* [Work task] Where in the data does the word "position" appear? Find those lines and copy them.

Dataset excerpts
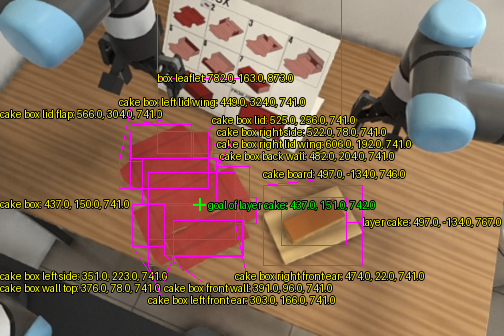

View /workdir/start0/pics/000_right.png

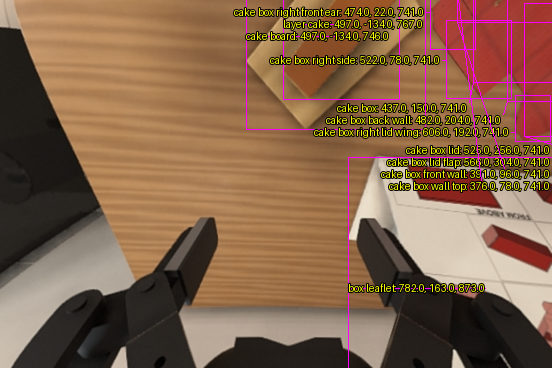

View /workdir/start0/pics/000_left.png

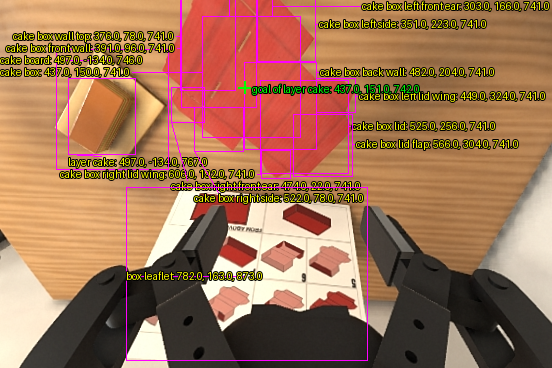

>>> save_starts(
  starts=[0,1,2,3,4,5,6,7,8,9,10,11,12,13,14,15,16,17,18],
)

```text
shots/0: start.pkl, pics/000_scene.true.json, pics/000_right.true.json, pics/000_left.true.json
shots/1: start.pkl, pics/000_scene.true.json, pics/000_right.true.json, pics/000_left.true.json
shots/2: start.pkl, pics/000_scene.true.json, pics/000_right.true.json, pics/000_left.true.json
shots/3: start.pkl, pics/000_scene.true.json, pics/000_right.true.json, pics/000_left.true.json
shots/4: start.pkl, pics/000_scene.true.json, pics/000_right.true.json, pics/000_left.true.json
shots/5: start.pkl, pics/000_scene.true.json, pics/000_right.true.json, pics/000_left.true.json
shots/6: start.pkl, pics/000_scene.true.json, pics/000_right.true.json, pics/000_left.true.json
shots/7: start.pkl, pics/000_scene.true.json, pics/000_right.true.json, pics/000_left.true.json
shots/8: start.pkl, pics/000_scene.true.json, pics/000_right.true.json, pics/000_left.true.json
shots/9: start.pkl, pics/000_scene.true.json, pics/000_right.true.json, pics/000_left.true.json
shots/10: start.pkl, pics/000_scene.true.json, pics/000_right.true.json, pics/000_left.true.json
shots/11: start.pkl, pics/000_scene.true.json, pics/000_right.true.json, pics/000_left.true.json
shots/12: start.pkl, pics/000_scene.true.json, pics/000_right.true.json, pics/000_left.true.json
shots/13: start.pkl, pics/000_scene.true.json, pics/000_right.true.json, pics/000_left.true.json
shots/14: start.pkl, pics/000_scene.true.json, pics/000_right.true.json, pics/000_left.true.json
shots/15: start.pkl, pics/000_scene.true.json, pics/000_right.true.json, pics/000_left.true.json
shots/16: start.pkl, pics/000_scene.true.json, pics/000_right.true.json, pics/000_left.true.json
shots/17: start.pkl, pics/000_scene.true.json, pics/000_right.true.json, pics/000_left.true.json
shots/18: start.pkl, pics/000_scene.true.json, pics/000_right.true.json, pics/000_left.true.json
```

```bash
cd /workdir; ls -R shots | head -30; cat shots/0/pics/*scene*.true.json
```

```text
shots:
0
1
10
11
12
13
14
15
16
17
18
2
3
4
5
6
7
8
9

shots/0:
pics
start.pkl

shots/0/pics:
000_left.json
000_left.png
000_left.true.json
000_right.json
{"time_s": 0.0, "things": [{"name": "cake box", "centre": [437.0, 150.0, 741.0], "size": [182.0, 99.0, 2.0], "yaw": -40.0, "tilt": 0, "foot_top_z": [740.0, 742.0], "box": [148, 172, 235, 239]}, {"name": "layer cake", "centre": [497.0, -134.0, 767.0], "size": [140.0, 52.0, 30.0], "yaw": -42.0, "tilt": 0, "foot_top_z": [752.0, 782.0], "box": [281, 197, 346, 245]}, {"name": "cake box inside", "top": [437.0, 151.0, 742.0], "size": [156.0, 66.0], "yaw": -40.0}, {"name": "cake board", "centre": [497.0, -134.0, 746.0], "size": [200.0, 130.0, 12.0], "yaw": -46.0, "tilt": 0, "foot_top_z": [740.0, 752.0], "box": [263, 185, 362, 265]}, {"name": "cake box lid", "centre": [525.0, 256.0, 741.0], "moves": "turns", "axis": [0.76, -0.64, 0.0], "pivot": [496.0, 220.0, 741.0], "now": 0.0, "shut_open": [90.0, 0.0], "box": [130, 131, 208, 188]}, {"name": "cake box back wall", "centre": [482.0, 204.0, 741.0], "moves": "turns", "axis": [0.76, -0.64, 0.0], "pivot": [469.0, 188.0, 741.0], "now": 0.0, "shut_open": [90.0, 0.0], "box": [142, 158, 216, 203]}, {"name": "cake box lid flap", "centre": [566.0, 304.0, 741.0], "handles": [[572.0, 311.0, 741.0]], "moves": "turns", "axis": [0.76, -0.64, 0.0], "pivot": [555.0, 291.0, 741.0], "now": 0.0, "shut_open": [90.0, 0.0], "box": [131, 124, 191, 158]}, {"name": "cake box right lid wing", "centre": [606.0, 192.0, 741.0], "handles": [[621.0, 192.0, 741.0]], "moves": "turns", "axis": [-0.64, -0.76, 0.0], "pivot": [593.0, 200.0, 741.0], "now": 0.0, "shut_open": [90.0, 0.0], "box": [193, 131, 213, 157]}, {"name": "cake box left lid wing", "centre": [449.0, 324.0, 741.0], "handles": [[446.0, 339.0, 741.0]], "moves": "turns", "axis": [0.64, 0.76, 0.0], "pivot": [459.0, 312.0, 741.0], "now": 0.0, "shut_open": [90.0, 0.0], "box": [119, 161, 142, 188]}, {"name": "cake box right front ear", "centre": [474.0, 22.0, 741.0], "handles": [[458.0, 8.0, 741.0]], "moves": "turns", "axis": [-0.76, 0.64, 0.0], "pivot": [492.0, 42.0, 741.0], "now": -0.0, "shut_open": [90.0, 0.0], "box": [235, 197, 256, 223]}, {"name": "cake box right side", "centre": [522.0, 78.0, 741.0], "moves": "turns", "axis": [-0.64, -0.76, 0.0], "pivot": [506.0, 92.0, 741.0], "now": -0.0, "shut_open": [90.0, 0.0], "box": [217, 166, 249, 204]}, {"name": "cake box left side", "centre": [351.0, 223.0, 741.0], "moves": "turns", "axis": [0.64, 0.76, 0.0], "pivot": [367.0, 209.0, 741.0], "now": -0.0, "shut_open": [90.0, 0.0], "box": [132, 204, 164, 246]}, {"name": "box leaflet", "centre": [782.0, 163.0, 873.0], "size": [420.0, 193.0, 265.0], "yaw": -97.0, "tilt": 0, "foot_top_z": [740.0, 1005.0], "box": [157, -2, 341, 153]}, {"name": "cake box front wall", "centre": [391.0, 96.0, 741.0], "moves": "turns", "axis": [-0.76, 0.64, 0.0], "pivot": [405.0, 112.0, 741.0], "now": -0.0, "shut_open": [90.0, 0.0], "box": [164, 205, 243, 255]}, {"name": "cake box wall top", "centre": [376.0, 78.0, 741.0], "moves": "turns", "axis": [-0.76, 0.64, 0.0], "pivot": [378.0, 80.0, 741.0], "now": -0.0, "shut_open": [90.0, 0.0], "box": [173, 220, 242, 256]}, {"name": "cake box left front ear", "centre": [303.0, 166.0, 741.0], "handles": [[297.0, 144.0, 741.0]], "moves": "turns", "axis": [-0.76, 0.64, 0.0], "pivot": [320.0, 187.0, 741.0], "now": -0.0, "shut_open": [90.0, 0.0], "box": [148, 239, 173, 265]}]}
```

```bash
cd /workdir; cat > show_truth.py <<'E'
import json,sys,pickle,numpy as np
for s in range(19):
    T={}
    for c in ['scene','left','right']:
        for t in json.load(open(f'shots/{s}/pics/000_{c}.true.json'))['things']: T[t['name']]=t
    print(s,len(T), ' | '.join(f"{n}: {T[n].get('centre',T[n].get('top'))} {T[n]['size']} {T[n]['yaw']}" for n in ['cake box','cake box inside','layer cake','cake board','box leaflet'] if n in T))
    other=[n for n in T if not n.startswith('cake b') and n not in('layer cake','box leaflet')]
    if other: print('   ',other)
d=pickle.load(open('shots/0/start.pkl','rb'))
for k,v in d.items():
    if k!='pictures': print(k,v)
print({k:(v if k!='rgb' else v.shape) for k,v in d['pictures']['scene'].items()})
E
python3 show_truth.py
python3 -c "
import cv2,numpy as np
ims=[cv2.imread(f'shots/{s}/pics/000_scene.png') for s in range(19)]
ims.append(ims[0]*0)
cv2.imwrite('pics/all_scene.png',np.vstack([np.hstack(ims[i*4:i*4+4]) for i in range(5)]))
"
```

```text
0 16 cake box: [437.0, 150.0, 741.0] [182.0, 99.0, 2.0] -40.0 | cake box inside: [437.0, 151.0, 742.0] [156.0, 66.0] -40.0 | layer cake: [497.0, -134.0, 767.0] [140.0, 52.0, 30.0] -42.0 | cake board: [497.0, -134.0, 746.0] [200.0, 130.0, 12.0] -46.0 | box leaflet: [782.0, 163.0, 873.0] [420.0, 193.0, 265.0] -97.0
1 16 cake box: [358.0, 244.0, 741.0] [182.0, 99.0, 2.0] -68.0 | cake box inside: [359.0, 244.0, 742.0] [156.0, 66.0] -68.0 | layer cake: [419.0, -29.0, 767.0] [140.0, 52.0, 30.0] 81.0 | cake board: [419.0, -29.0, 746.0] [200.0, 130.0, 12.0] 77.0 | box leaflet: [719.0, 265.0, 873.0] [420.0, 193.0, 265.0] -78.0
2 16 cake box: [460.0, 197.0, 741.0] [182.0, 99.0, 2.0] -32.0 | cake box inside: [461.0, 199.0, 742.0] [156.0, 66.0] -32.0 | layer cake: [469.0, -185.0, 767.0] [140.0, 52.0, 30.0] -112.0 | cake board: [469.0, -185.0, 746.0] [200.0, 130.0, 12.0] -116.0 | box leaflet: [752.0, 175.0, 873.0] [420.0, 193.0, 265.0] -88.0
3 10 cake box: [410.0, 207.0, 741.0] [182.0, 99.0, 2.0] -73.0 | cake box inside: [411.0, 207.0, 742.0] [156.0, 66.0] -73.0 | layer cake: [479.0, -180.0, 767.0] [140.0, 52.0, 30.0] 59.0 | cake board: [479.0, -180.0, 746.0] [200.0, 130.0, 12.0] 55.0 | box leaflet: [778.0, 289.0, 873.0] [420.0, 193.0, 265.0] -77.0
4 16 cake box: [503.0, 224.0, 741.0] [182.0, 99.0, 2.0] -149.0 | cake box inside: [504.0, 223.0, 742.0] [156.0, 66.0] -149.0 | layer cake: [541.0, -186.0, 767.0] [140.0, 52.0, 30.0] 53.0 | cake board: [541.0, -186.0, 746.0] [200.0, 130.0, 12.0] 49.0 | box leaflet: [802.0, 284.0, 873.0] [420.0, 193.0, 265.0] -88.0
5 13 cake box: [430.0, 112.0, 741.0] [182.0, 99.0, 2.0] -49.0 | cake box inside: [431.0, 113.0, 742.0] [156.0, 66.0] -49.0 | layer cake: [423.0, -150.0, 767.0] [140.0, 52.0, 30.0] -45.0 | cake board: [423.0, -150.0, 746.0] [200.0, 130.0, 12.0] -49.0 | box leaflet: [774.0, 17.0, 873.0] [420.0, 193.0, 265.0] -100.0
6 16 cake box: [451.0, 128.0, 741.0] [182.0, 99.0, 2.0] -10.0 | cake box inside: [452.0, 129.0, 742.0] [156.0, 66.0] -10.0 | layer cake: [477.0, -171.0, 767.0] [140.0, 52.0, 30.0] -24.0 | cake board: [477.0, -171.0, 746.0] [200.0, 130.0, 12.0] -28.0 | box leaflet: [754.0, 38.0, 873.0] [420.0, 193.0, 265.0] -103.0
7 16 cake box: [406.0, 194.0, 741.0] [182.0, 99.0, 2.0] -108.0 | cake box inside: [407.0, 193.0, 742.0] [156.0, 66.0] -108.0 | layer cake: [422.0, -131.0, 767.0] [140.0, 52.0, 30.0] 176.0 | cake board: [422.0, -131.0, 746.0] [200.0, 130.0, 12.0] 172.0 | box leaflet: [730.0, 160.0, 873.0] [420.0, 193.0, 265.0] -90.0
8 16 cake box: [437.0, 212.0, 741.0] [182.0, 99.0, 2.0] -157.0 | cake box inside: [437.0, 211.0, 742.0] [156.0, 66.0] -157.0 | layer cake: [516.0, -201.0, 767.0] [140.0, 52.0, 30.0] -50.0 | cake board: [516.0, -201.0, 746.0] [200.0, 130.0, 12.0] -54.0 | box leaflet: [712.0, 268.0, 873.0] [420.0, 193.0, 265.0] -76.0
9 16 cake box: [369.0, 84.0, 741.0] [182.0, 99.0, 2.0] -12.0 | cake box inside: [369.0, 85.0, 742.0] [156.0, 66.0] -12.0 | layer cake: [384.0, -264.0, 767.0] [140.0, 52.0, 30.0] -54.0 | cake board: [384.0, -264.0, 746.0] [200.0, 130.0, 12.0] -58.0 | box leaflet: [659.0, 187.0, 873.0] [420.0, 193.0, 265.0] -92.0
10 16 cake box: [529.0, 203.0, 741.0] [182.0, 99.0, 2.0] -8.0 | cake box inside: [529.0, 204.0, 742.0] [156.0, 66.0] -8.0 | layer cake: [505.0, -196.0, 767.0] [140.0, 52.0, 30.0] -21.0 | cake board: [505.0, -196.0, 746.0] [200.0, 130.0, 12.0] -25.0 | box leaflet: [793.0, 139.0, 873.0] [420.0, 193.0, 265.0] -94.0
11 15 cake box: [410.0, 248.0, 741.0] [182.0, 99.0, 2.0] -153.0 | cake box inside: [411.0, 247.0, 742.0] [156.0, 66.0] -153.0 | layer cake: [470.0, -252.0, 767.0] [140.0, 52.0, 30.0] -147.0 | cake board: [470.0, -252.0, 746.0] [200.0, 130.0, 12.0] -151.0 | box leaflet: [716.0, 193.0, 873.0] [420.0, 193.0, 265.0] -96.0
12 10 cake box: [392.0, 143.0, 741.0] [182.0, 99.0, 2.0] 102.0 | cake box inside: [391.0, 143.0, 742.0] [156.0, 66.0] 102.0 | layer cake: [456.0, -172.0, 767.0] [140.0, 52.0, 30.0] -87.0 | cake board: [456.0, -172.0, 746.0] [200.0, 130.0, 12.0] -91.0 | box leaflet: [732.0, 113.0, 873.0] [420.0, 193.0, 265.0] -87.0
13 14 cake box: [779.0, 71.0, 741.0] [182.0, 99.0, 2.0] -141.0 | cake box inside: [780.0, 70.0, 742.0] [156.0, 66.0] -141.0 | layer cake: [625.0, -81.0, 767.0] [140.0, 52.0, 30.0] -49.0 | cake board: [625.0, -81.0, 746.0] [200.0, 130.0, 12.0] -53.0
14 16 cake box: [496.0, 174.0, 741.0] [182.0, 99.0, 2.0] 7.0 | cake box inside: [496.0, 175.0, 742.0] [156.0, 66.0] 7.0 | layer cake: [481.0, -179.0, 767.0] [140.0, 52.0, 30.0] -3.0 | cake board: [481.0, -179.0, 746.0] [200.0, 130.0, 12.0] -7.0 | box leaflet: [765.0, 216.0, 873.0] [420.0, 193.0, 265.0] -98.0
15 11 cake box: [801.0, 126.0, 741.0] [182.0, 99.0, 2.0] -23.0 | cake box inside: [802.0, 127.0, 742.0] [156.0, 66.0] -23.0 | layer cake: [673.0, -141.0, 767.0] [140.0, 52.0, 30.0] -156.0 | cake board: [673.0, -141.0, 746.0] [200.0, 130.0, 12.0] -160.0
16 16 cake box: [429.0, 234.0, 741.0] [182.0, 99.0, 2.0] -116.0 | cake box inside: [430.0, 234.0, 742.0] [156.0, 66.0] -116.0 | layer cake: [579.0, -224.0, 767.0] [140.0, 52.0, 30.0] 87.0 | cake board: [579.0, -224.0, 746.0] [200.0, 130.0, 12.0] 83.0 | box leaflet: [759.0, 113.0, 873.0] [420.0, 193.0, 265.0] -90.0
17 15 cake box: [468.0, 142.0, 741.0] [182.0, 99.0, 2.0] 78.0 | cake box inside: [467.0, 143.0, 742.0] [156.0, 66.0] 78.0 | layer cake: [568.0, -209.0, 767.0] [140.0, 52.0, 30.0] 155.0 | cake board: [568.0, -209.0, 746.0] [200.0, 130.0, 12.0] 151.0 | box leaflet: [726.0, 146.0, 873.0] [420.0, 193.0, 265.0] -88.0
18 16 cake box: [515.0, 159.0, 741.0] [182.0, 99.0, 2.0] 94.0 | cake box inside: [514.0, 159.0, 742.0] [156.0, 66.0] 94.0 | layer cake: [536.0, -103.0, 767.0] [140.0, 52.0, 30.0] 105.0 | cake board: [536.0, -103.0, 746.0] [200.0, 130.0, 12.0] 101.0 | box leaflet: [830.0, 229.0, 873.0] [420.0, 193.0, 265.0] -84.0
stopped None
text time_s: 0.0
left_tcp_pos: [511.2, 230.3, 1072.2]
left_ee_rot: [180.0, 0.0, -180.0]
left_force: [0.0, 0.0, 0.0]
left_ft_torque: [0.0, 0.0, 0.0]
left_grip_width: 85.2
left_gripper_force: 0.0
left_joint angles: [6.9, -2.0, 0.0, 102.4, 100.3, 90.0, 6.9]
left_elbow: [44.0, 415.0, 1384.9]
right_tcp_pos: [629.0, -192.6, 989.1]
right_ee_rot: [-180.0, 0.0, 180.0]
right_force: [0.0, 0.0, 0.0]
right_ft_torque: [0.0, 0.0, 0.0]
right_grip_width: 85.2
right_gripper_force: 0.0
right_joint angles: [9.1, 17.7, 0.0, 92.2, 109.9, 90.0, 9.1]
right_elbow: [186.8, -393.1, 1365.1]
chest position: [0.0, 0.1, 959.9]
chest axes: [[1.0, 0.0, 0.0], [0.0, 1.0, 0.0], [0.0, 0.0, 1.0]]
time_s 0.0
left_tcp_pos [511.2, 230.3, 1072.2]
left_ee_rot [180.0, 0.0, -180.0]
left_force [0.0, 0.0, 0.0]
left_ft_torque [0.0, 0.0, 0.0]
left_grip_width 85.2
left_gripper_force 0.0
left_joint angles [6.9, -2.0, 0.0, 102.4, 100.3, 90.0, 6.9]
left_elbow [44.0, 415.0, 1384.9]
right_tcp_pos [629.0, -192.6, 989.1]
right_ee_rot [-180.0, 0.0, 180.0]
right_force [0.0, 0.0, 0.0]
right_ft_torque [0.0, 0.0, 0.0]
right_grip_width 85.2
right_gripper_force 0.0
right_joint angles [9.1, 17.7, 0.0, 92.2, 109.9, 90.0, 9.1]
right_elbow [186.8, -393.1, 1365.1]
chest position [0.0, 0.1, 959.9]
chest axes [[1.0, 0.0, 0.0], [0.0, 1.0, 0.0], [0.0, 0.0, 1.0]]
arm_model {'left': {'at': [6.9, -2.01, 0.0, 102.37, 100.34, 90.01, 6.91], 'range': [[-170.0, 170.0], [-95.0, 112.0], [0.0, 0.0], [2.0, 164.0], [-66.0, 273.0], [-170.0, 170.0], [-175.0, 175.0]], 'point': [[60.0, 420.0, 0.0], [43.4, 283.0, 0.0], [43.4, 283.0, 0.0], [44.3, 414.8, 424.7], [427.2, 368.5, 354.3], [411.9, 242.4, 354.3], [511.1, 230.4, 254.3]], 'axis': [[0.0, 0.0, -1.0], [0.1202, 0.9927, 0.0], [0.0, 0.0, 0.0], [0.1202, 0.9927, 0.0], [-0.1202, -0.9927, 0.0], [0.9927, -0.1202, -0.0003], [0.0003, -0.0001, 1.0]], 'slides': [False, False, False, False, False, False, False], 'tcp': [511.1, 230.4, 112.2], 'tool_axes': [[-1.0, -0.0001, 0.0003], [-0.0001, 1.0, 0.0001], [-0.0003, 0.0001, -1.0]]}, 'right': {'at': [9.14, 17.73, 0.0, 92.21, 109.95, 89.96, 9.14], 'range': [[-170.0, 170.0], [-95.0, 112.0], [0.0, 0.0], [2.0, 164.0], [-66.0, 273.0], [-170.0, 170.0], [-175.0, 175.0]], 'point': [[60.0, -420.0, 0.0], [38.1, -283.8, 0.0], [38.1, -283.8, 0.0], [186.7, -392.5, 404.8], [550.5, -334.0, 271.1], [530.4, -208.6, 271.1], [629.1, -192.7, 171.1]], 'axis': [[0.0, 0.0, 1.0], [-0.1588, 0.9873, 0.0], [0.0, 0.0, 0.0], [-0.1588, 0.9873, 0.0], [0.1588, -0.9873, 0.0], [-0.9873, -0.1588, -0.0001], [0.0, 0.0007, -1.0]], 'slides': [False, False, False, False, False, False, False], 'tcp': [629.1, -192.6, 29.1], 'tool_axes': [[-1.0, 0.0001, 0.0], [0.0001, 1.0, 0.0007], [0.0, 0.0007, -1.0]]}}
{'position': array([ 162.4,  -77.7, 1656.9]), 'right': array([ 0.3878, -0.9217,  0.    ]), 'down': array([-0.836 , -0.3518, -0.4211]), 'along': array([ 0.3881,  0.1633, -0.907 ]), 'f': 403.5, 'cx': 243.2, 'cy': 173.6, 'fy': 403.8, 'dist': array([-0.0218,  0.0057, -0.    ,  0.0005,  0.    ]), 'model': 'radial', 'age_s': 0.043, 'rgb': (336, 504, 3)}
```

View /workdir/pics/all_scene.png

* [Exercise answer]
chest position: [0.0, 0.1, 959.9]
chest position [0.0, 0.1, 959.9]
{'position': array([ 162.4,  -77.7, 1656.9]), 'right': array([ 0.3878, -0.9217,  0.    ]), 'down': array([-0.836 , -0.3518, -0.4211]), 'along': array([ 0.3881,  0.1633, -0.907 ]), 'f': 403.5, 'cx': 243.2, 'cy': 173.6, 'fy': 403.8, 'dist': array([-0.0218,  0.0057, -0.    ,  0.0005,  0.    ]), 'model': 'radial', 'age_s': 0.043, 'rgb': (336, 504, 3)}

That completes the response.